Here I’ll try to intimate a couple of things, and possibly make a fool of myself (it’s no problem; I like the little bells go with the hat). Tyranicon, you saw the Guild’s civil war as a foundation of sorts, over which to erect everything else; this would explain why the Guild’s problems quickly takes a backseat to the other stories, serving as an excuse to interact with the factions and histories of MoonFall. Also I would guess that players, by and large, mostly care about exactly that which you think less important or less interesting.
It’s like a chef lovingly mistaking the hors d’œuvre for the main course. He’s very excited about the baked brie en croûte with pears—the problem being that people come for the turkey.
Now, I’m certainly not saying you’re wrong to think what you wrote is interesting. Because it is interesting. And so too is it entertaining to read; but less entertaining to actually play.
It circles back to the idea of agency and choice. I appreciate the whole prophecy and determinism angle, but as it is it doesn’t work to the game’s benefit. Deep down, no matter what the game hammers again and again, my character isn’t important; she’s a mere pawn to certain powers, and what little information I’m given only serves to make me realise how little I matter, despite the aforementionned powers insisting I’m central to all this.

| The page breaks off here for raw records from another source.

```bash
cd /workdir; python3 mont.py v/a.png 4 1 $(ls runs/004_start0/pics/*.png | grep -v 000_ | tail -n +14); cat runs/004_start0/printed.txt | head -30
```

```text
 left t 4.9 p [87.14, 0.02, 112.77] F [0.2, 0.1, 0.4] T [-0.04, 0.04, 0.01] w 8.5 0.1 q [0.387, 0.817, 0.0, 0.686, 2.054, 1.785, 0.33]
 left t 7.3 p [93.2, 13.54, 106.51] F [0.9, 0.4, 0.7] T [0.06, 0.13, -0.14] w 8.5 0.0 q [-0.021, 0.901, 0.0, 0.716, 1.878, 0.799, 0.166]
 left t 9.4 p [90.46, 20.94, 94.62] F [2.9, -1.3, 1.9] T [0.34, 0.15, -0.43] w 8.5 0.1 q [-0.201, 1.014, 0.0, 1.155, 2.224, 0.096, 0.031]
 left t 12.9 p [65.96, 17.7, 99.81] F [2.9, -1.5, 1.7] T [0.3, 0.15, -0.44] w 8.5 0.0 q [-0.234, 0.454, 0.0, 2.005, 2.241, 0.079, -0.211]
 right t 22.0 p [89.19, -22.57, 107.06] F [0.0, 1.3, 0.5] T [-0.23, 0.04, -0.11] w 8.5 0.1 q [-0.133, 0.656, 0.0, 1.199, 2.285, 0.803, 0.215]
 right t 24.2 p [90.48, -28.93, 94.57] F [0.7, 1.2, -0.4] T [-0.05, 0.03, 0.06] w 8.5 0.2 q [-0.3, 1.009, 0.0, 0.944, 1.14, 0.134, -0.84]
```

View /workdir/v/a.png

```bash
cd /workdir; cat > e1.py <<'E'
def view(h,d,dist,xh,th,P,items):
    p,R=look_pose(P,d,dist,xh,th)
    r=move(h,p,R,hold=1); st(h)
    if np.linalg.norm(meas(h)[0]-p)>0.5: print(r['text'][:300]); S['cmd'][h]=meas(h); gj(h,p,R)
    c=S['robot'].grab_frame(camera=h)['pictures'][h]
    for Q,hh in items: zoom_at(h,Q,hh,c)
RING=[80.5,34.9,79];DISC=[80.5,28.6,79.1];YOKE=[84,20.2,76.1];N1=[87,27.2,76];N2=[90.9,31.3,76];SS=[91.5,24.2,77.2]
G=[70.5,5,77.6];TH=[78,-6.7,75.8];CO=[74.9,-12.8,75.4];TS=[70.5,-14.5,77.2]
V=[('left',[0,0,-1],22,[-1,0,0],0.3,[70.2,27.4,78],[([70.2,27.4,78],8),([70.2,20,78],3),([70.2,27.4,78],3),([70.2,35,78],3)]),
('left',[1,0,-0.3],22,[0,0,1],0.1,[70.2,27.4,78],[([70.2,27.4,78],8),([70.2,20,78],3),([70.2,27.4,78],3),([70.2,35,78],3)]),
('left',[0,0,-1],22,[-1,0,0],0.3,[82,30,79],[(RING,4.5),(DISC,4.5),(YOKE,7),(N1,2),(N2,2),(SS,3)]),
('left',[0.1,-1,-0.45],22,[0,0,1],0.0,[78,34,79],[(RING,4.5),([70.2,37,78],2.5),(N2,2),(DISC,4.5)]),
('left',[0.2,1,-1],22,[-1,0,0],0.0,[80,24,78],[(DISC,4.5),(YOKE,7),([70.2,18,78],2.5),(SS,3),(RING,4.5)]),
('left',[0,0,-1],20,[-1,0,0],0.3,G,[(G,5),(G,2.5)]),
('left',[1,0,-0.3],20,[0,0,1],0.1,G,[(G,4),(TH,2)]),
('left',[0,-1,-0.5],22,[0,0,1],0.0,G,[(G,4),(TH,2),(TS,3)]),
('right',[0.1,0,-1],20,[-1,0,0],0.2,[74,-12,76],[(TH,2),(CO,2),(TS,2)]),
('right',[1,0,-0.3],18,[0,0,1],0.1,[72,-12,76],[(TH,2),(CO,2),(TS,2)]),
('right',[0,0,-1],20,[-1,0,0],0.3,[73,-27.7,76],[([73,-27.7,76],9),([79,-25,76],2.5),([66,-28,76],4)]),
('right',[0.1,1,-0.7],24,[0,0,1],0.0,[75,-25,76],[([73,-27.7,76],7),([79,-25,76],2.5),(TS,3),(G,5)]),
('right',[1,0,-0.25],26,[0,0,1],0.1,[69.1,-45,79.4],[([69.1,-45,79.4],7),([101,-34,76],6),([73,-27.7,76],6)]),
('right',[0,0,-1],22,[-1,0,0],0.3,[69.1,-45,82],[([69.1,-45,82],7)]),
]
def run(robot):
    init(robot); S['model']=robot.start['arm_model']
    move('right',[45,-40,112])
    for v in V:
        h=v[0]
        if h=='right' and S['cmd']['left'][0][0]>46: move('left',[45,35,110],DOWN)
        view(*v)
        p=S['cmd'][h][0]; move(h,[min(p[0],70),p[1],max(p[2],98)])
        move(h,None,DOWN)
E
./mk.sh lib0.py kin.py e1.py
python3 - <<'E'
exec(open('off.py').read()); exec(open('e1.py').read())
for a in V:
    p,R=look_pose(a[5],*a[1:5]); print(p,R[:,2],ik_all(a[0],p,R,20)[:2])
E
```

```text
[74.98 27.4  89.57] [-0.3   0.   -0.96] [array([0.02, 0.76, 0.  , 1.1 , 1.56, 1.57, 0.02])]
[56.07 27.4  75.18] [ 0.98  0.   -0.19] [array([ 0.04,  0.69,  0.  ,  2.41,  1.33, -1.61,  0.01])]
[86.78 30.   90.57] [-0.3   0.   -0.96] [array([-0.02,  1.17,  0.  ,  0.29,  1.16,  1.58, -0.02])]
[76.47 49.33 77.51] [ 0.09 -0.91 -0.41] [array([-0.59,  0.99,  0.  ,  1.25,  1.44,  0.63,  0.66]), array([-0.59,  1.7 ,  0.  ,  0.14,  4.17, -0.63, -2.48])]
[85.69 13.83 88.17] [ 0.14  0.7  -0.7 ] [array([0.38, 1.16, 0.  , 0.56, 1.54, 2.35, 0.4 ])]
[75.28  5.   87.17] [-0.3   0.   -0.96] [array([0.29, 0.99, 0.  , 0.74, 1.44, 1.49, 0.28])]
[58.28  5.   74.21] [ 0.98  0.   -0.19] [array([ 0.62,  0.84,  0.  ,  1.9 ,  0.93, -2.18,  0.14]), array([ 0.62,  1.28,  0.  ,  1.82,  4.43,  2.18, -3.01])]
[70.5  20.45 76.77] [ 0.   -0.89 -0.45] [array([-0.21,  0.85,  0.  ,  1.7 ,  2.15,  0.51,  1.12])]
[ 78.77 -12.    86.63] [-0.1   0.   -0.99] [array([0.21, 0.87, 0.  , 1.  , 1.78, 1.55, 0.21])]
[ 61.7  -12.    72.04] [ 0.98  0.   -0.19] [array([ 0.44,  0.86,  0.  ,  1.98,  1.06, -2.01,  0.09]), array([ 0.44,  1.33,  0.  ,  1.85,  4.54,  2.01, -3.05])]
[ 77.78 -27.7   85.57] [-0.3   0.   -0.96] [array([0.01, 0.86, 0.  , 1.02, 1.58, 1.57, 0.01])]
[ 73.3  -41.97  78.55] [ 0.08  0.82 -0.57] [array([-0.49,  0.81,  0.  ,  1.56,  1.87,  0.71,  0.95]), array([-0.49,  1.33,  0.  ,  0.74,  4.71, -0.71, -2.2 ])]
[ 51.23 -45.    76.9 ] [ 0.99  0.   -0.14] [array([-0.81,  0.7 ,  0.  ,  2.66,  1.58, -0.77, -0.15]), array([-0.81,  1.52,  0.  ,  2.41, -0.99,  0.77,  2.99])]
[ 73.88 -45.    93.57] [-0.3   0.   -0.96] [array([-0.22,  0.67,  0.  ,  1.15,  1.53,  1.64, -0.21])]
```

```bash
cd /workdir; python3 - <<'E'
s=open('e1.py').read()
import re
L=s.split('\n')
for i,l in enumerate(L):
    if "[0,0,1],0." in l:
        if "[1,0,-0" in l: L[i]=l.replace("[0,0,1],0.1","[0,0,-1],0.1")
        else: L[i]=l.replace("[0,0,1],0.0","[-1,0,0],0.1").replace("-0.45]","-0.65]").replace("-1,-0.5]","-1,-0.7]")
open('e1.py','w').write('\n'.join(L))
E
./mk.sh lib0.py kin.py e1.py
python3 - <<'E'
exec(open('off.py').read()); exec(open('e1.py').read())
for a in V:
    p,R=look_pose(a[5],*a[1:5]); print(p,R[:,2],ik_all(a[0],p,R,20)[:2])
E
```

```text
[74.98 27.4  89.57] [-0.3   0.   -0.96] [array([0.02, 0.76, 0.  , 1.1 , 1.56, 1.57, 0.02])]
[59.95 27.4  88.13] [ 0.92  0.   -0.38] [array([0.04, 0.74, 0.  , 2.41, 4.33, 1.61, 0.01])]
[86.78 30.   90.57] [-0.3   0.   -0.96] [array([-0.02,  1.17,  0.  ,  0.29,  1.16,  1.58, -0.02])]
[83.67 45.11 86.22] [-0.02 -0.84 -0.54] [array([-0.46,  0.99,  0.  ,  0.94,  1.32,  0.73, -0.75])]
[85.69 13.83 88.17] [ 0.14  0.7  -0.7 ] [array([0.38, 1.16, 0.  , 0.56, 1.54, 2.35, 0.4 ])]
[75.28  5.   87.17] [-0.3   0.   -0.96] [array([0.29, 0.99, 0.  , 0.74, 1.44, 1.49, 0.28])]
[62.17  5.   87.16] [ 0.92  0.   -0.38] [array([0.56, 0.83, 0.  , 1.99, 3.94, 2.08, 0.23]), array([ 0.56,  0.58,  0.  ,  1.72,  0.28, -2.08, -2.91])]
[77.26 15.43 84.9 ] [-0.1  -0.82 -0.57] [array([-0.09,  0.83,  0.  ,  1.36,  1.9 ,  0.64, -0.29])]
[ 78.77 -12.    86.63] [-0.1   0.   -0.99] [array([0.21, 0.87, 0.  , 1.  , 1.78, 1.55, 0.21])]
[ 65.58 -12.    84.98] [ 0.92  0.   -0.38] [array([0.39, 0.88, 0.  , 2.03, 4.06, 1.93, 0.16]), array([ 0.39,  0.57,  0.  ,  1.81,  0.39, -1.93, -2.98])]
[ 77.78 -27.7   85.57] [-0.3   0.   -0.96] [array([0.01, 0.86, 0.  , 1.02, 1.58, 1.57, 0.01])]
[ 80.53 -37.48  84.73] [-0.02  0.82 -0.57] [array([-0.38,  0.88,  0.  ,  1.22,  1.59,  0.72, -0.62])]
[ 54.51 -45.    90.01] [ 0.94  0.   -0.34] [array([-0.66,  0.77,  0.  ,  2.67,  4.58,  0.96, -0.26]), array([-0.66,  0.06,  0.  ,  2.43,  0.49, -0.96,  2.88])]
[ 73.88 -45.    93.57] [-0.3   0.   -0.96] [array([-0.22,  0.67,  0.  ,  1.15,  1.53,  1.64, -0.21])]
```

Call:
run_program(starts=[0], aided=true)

Because if I’m central to all this despite myself, despite not understanding what I’m doing, despite not understanding what is happening, despite not understanding what I’m told, despite not even understanding what is inside me… then I am not central to all this. I’m The One so to speak, but only because the ‘visitor’ made me The One upon my birth. In the end, I’m… just a dumb vehicle.
As a side note, for some reason I keep thinking about Breath Of Fire. Save in Dragon Quarter and the very beginning of BoF2, Ryu was always a silent protagonist, and in a weird way I suspect a silent protagonist could have been made to work extremely well for Memoirs Of a Battle Brothel. I also feel there’s a parallel could be drawn between Memoirs on one side, and Ryu, Fou-Lu, and agency over oneself on the other; but it’s morning and having not slept I’m too dead-tired to consider this angle properly.